Lewis reminds me of Truman Capote either having gone straight, or never having gone at all. He was wearing striped suspenders, a polka-dot bow tie, Harry Truman eyeglasses.

“A beard!” he drawled thickly. “That’s
exactly
what you didn’t need.” He slipped away, back in the direction of his own office. “Come,” he called.

I went down to his office and he was already on the phone to our executive editor, Moses Reed.

Rosten’s office is cluttered with old newspapers and assorted antebellum memorabilia; it looks like the parlor of a Margaret Mitchell devotee. I sat down, noticing a new, or at least uncovered, sign over his desk.

What the Good Lord

lets happen,

I’m not afraid to

print in my paper.

—Mr. Charles A. Davis

That sign, notwithstanding Mr. Davis, was vintage Lewis Rosten.

“Ochs is back,” he was saying over the phone. He turned to catch me perusing a 1921
Citizen.
“Moses wants to know what you’ve turned up?”

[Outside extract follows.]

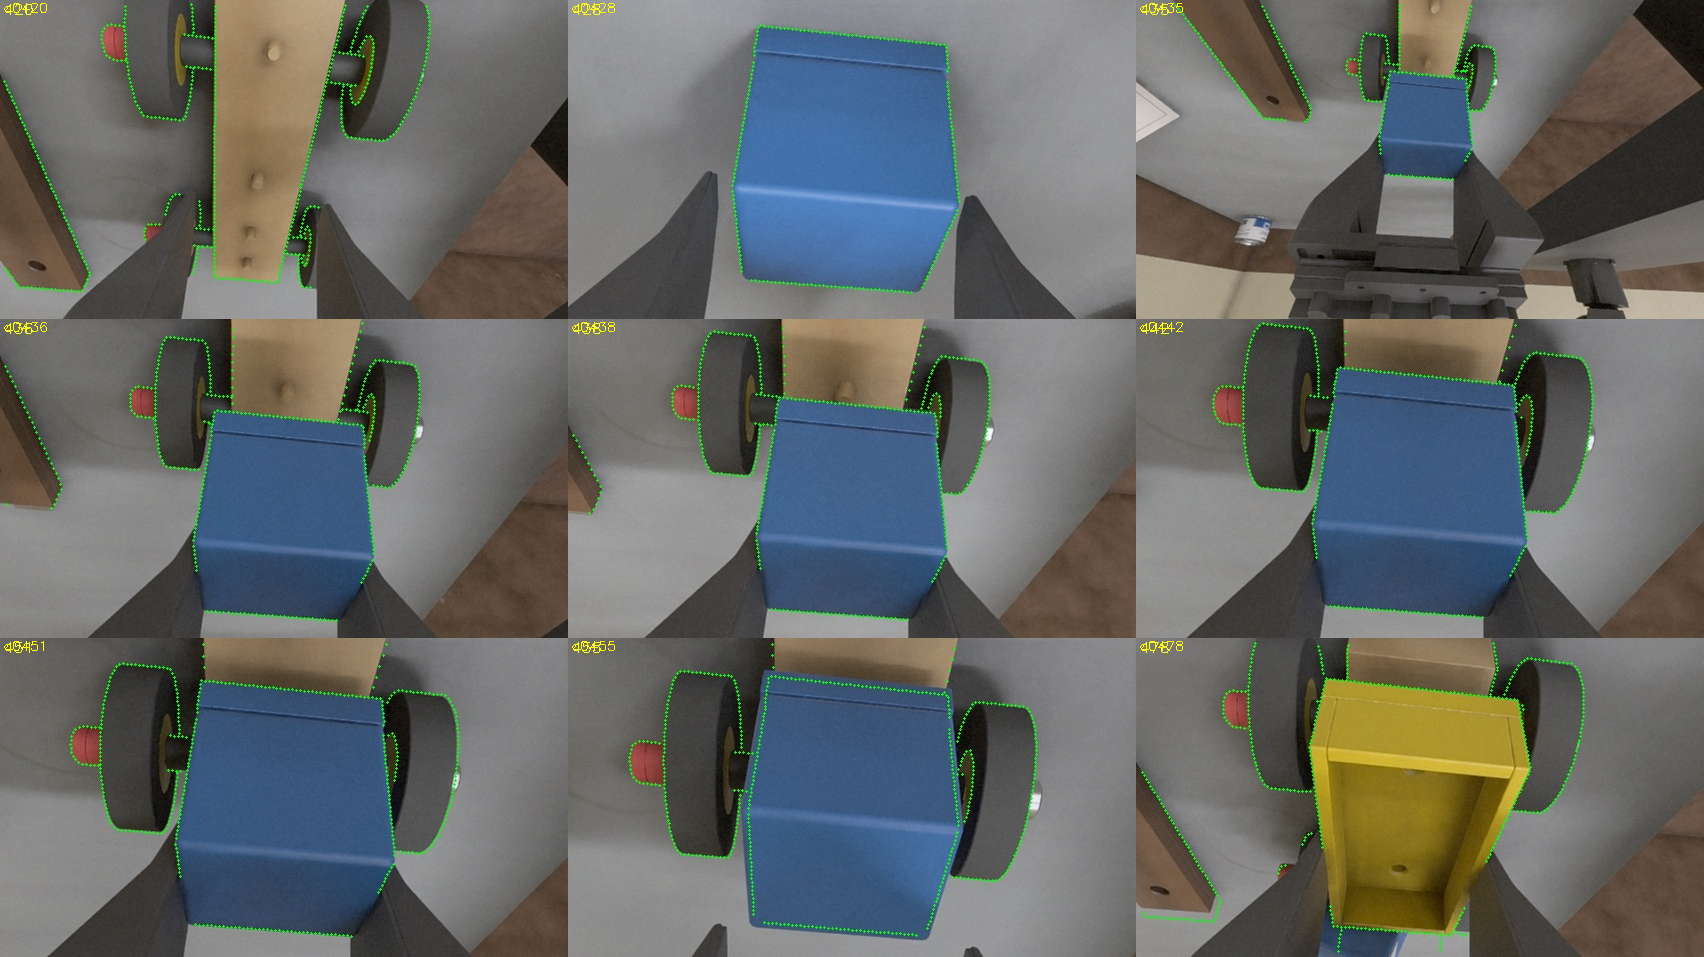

“A lot of things.” I smiled.

“A lot of things,” he told Reed. “Yeah, don’t I know it,” he added. I winced.

Lewis hung up the phone and banged out a sentence on his old battered Royal. “The quick brown fox. You and me and Reed. The Honorable Francis Marion Parker. Arnold. Michael Cooder. Up on seven in twenty minutes,” he said. “Big strategy session. What have you got? Anything new?”

I took out the photograph of Thomas Berryman. “I have this.”

Lewis held the picture about three inches under his nose and eyeglasses. “Hmmm … Mr. Thomas Berryman, I presume.”

I nodded and stayed with my 1921 paper.

“I’d like to get some copies of this. What I’d like to do is run it around to all the hotels later. Look at these, will you.”

He handed me a telephone toll call check. Also some kind of credit card check through American Express.

The credit card slip showed that Thomas J. Berryman had charged seven flights on Amex number 041-220-160-1-100AX since January 1.

His flights had been to Port Antonio, Jamaica; Port-au-Prince; Amarillo, Texas; Caneel Bay; and London. None of the flights were to anywhere near Nashville.

“Fuck,” I muttered.

The phone check showed one call made to the Walter Scott Hotel in Nashville on June 9th.

“This is pretty interesting. He called here at least.”

Rosten didn’t comment. He was collecting paperwork for the big meeting.

“From the looks of that credit card thing, the man lives pretty damn well.” He finally spoke. “What do people up there think he does?”

“Some people seem to think he works as a lawyer. Not too many people know him.”

Rosten put the photograph up to his face again. “I s’pose he could be a lawyer, though?”

“No, Lewis … He’s a killer.”

Rosten rocked back and forth in his own swivel chair, smiling, puffing on his pipe. “Now this,” he said like some Old South storyteller, “is what we used to call a barnburner.”

“Barnburner’s for basketball,” I grinned. “You never went to a basketball game in your life.”